April 27, 2026 10:54 AM

Investing.com -- Gulf Cooperation Council (GCC) economies are facing their steepest downturn since the pandemic, as the U.S.-Israel conflict with Iran disrupts energy markets and regional stability, according to a Reuters poll.


According to a Reuters report the conflict has triggered a supply shock in global energy markets, sending oil prices soaring. But unlike past oil spikes that benefited the Gulf, infrastructure damage and the near closure of the Strait of Hormuz—a vital route for a fifth of global energy—have severely hampered production and exports.



Economists have sharply cut 2026 growth forecasts: Qatar, Kuwait, and Bahrain are now expected to contract by 6.0%, 4.4%, and 2.9%, reversing previous growth projections. The UAE is forecast to stagnate, down from earlier expectations of 5% growth.


Saudi Arabia and Oman are expected to fare slightly better, with projected growth of 2.6% and 2.2%, though these figures are still well below earlier estimates, according to a Reuters report.
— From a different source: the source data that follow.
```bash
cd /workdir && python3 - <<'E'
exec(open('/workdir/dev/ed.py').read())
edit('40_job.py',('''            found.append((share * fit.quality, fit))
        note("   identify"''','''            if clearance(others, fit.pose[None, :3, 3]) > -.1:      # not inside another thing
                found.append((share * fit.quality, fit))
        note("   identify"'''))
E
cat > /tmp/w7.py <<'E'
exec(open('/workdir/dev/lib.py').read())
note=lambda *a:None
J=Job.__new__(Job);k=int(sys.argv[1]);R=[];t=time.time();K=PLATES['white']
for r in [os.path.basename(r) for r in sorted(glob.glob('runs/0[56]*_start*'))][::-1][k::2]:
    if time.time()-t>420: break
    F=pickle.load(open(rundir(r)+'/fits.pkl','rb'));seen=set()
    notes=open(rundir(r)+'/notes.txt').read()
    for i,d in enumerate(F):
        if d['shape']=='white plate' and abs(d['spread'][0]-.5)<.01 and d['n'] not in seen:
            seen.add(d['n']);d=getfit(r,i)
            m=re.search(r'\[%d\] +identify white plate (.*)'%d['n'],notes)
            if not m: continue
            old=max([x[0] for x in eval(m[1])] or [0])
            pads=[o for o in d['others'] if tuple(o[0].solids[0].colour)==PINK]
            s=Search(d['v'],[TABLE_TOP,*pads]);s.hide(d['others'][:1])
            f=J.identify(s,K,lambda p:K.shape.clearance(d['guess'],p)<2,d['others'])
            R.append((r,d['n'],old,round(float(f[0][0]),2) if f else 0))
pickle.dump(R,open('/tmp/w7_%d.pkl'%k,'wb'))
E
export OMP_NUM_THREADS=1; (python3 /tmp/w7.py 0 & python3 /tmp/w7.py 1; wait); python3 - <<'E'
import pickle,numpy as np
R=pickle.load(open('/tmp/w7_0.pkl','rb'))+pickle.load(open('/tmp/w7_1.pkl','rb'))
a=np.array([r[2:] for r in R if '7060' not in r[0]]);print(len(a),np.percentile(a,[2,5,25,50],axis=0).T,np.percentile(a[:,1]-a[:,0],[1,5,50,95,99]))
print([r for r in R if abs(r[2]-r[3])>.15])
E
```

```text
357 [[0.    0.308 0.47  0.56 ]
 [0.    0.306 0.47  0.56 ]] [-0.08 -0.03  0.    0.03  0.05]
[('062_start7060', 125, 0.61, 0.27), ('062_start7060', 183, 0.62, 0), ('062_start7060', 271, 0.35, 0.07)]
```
Analysts in the Reuters report warn that the economic damage will persist, with energy infrastructure rebuilding and supply chains not fully restored until late 2026. Key non-oil sectors, such as tourism and retail, are also expected to be hit hard.


If the conflict ends soon, economists expect a strong rebound in 2027. Qatar, the UAE, and Kuwait could grow by 7.8%, 5.4%, and 5.0%, lifted by recovering energy output and public investment.


Inflation is set to rise across the region due to high oil prices, with Bahrain’s 2026 forecast at 2.4% and other GCC countries also facing higher costs.


Overall, while the GCC economies face a sharp and uneven downturn in the short term, a recovery remains likely in the medium term, contingent on the resolution of the ongoing conflict and restoration of energy infrastructure.